With more than a million lives at risk in Sudan, the UN must make a decisive intervention. If not now, when?

Sudanese children at the Zamzam internal displacement camp.
Sudanese children at the Zamzam internal displacement camp in August 2024. Photograph: Mohamed Jamal Jebrel/Reuters

The situation in El Fasher, North Darfur, has become a humanitarian catastrophe. As fighting between the Sudanese Armed Forces (SAF) and the paramilitary Rapid Support Forces (RSF) escalates, more than 1.5 million people, including those in the Zamzam internal displacement camp, are at immediate risk. The threat of crimes against humanity is real and urgent. Civilians in the region are facing dire conditions, with mass violence, displacement and a paucity of essential resources.

On the other side of the world, in New York, the high-level week of the 79th United Nations general assembly is beginning, gathering the world’s leaders to address the most pressing international challenges. While the Middle East and Ukraine are set to dominate the agenda, we must not let the crisis in Sudan be ignored. The meeting is a pivotal opportunity – indeed, a responsibility – for collective action to ensure that the international community lives up to its obligation under the Responsibility to Protect (R2P) framework to help protect populations from destruction. Failure to do so risks the lives of more than a million people.

I first visited El Fasher in 2006, together with my late colleague, member of parliament Jo Cox. I spent the following years speaking out against atrocities committed in Darfur, atrocities so heinous that the former US president George W Bush described them as a genocide. Earlier this year, when I was the deputy foreign secretary, I found myself once again meeting refugees fleeing the current conflict as they poured over the border of Sudan into Chad. It was heartbreaking to witness, shameful that we are here again, and I was determined the UK should act.

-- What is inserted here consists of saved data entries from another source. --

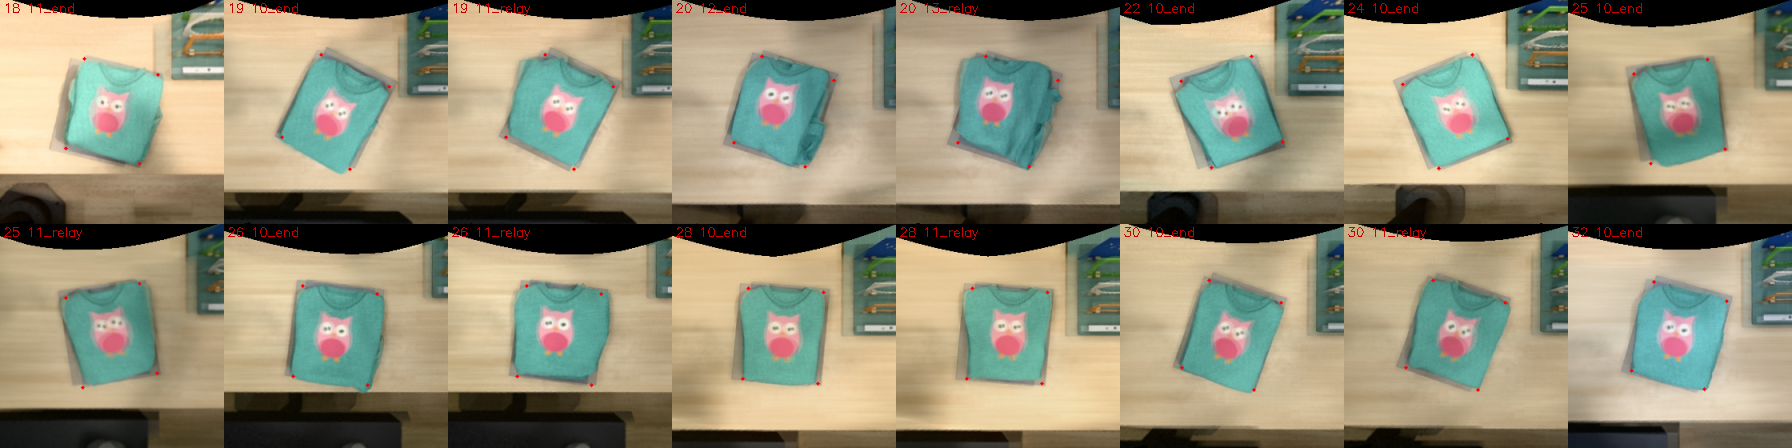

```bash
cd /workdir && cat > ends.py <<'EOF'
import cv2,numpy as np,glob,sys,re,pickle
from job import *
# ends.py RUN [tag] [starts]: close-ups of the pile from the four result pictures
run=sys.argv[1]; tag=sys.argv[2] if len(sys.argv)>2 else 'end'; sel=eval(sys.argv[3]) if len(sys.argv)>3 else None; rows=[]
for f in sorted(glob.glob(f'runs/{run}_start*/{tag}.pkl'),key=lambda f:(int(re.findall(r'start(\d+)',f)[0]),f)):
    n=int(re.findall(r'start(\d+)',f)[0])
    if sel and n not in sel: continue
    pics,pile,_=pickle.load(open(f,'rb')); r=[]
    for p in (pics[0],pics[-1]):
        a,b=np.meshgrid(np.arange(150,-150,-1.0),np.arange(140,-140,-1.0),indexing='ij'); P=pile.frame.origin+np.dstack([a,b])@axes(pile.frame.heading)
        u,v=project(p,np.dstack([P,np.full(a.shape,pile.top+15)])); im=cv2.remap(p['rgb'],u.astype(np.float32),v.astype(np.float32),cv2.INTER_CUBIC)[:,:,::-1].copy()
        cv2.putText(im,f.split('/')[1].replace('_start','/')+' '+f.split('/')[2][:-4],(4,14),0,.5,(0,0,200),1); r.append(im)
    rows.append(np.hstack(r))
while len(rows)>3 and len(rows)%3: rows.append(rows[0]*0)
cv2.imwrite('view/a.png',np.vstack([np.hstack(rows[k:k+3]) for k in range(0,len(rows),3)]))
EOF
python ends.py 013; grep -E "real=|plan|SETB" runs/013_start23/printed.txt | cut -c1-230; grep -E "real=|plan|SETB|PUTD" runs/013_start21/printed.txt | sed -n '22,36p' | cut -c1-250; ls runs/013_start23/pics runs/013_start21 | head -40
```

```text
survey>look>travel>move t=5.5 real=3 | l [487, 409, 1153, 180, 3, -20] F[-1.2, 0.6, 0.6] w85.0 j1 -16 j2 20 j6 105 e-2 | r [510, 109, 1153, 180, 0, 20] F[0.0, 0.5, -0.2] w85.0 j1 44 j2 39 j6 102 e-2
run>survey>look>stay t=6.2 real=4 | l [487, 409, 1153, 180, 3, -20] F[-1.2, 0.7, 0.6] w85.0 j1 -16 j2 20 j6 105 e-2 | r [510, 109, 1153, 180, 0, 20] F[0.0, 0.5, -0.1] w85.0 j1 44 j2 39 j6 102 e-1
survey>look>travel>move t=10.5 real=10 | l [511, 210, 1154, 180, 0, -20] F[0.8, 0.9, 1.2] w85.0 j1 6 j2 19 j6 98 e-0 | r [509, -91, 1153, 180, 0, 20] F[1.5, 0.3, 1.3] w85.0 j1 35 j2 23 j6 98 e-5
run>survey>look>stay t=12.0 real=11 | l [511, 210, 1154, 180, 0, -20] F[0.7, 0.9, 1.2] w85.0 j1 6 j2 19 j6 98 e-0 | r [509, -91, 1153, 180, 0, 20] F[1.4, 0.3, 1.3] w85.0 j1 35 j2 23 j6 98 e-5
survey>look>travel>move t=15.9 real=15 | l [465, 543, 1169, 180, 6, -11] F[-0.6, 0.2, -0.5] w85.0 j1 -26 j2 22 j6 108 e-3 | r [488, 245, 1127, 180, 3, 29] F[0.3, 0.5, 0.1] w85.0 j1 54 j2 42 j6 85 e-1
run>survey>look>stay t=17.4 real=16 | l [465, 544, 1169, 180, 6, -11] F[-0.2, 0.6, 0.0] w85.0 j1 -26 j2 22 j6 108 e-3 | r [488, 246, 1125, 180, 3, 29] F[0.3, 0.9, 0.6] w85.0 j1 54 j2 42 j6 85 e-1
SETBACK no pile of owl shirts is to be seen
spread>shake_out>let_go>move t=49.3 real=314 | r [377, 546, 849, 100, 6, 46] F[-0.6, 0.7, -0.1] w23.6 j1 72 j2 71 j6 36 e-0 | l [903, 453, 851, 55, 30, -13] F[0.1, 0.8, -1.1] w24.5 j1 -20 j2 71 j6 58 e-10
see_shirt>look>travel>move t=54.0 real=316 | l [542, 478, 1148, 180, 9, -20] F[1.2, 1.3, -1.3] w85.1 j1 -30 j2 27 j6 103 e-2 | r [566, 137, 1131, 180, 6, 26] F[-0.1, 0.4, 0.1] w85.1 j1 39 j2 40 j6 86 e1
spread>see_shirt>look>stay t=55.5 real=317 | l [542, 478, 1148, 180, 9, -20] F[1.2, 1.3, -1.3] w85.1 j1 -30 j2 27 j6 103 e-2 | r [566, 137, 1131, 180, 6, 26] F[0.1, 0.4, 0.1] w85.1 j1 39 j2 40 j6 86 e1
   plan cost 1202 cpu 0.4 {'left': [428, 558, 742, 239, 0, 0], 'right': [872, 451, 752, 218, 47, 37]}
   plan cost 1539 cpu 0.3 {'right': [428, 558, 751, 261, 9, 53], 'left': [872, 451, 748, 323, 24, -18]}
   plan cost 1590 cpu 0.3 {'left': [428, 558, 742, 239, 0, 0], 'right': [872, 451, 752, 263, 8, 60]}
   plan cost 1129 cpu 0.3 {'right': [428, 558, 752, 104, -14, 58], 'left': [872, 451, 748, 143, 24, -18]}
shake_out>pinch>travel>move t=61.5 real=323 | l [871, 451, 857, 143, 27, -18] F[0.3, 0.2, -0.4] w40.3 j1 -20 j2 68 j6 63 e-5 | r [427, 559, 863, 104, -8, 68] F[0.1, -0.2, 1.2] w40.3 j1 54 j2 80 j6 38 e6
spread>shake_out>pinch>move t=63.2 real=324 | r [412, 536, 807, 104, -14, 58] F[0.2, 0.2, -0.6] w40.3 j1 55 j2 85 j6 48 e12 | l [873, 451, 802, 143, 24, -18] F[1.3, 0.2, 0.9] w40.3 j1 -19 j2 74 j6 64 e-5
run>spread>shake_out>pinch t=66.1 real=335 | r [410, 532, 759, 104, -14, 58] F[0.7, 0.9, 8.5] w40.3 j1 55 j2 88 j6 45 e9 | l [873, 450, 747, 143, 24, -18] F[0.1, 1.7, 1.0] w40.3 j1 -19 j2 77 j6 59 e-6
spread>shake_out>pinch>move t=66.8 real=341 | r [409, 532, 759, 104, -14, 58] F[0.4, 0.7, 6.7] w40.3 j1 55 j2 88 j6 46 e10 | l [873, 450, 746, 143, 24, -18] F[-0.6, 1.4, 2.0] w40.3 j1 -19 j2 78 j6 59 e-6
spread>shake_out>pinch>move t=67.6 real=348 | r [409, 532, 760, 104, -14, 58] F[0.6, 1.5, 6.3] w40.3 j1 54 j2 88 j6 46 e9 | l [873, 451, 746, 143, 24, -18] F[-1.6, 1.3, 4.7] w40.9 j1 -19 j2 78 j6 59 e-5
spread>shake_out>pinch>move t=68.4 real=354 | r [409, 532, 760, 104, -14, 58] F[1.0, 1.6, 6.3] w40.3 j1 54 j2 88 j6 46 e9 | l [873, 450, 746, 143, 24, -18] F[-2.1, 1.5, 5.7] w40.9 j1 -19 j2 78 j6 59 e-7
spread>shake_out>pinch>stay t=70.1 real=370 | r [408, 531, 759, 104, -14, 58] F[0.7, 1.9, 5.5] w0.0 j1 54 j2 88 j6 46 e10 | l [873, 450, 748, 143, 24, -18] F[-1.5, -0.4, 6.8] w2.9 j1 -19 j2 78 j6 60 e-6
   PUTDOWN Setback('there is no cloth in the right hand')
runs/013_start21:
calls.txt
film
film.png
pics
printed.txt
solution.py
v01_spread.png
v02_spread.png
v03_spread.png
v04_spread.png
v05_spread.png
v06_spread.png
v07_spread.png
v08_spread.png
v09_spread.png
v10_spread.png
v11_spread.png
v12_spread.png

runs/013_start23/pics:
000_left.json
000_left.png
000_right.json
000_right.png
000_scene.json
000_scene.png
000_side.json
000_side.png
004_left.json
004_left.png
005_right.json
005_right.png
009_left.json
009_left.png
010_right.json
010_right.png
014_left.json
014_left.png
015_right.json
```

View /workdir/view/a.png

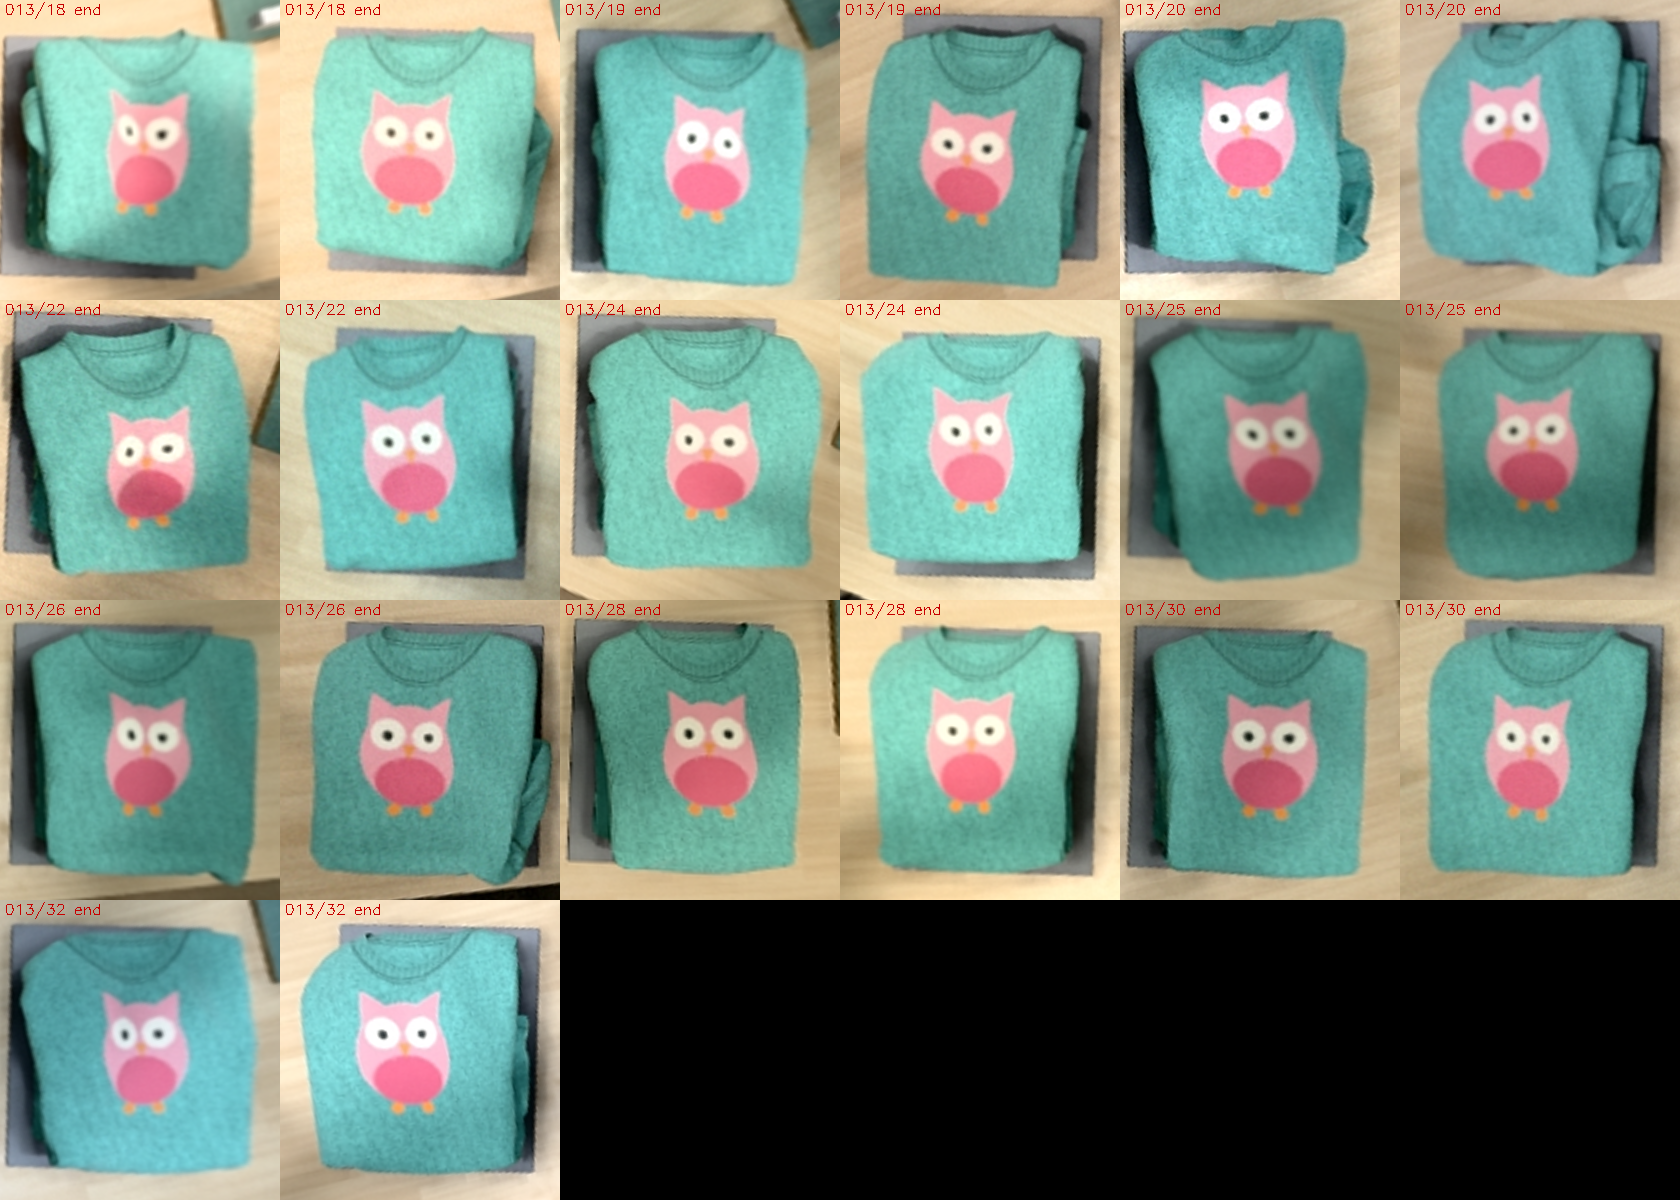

The UK secured a security council resolution to “help secure a localised ceasefire around El Fasher and create the wider conditions to support de-escalation across the country and, ultimately, save lives”. The resolution also requested that António Guterres, the UN secretary-general, make further recommendations for the protection of civilians in Sudan. This report is being drafted, but the very catastrophe these protection options were intended to avert may well be under way before it is complete.

I believe these efforts earlier in the summer helped to buy more time and is one of the reasons the catastrophe we fear has not yet happened; diplomatic leadership can help protect civilians. Another factor was the rains. The rain season came and made fighting more difficult for several months. But now the weather is becoming drier and the time that we had has run out.

Lord Collins of Highbury, the new minister for Africa, committed earlier this month to ensuring that the options being drafted by the secretary general are implemented. But nothing happens swiftly or easily in New York and it will take persistent leadership and clear-eyed focus on the specific issue of protecting civilians to follow through on this promise.

I urge our new ministers who will be in New York this week to impress upon our allies the need for us to show steadfast resolve to find solutions – and at pace. They should also request that the security council receives regular briefings on the latest satellite imagery and analysis, because that is often where we can see most clearly the belligerents on the move. Our ministers must also communicate their expectations to the secretary-general that when he reports back to the security council on protection recommendations he supports the call for the deployment of an independent and impartial force with a mandate to protect civilians in Sudan.

This protection of civilians report by the secretary-general needs to be made public and then its recommendations must be both implemented and monitored by the security council.

As lead member, or penholder, on Sudan and the protection of civilians, special responsibility will fall to the UK to make sure this is done. Yes, there are urgent competing priorities in the Middle East and in Ukraine, but new ministers must be in no doubt of the severity of the situation facing El Fasher and the regional implications if it falls.

If we do not address the crisis head on, the world risks standing by as countless innocent lives are lost. The calls from human rights organisations must be amplified at the general assembly. Decisive international measures, including diplomatic pressure and humanitarian intervention, should be on the table.

I was one of the first ministers to call out the violence by the RSF in Darfur for what it is: ethnic cleansing. This reality cannot be disputed. Alice Wairimu Nderitu, under secretary-general and special adviser to the secretary-general on the prevention of genocide, has warned that “the situation today bears all the marks of risk of genocide, with strong allegations that this crime has already been committed”.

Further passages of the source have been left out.